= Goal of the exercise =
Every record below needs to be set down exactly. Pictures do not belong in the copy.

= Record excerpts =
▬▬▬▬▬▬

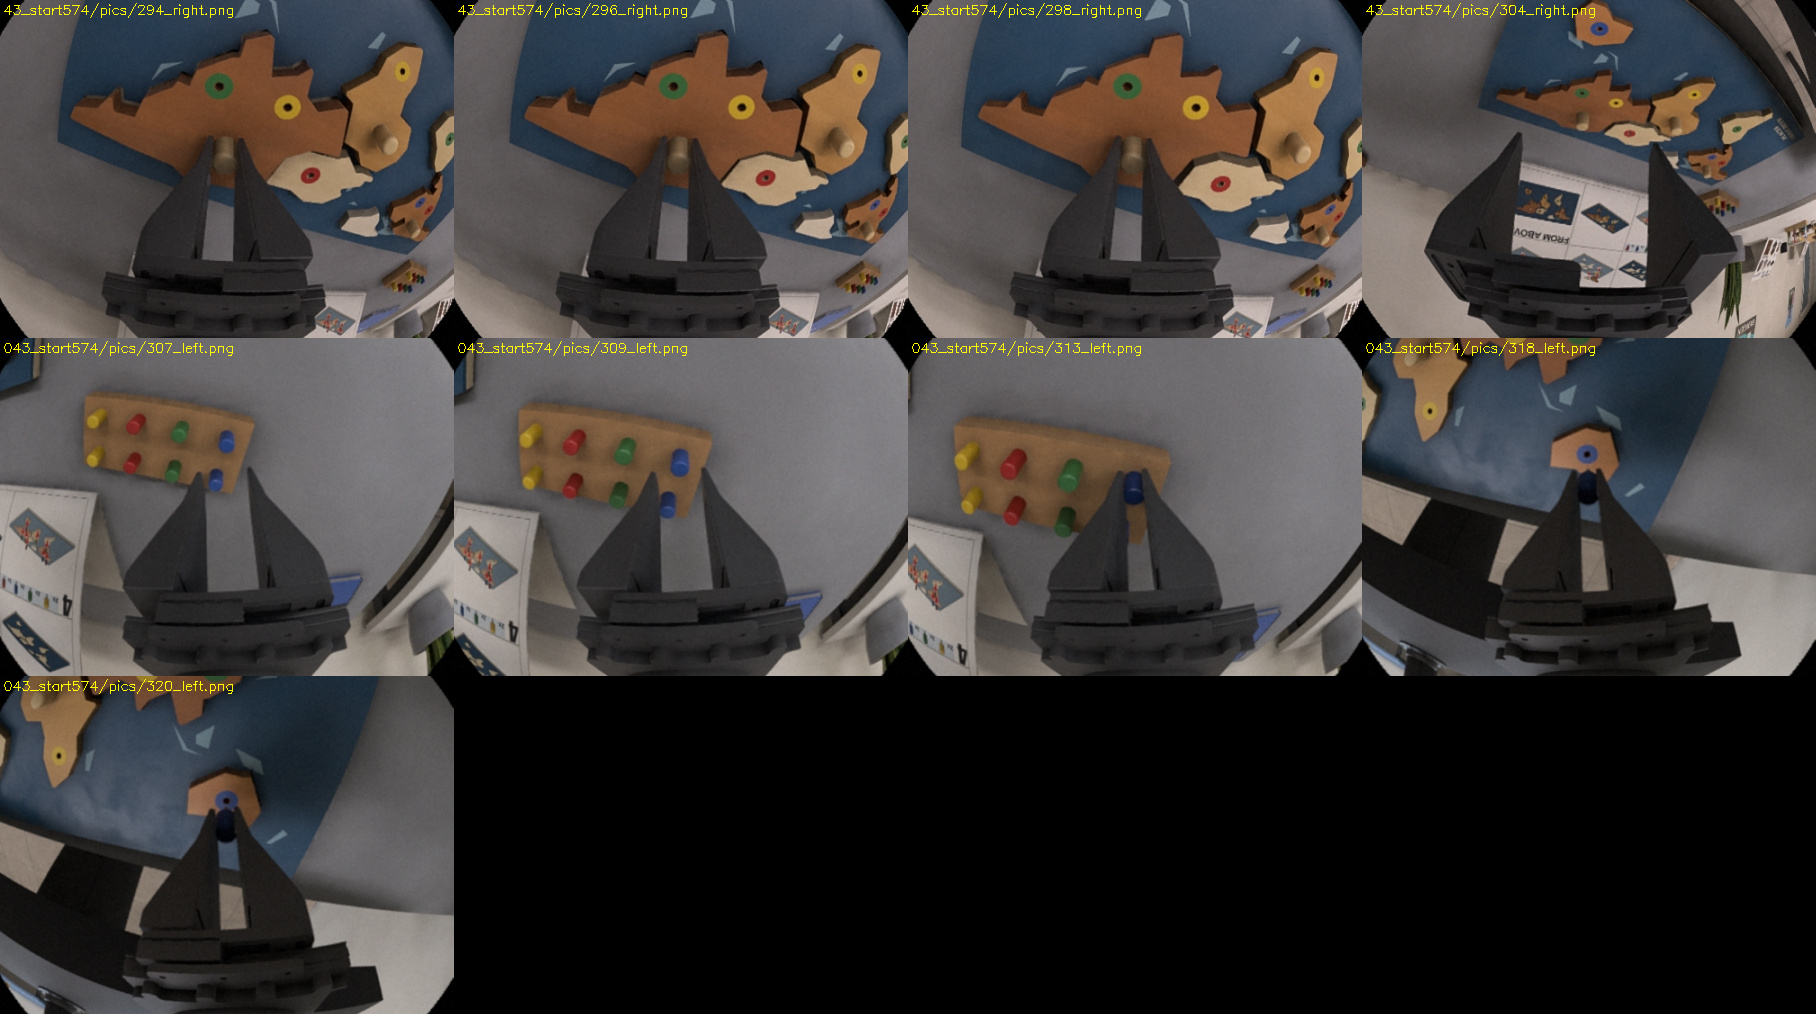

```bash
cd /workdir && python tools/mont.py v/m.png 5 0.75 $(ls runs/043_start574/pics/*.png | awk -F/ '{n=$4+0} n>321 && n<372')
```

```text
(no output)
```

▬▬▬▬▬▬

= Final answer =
```bash
cd /workdir && python tools/mont.py v/m.png 5 0.75 $(ls runs/043_start574/pics/*.png | awk -F/ '{n=$4+0} n>321 && n<372')
```

```text
(no output)
```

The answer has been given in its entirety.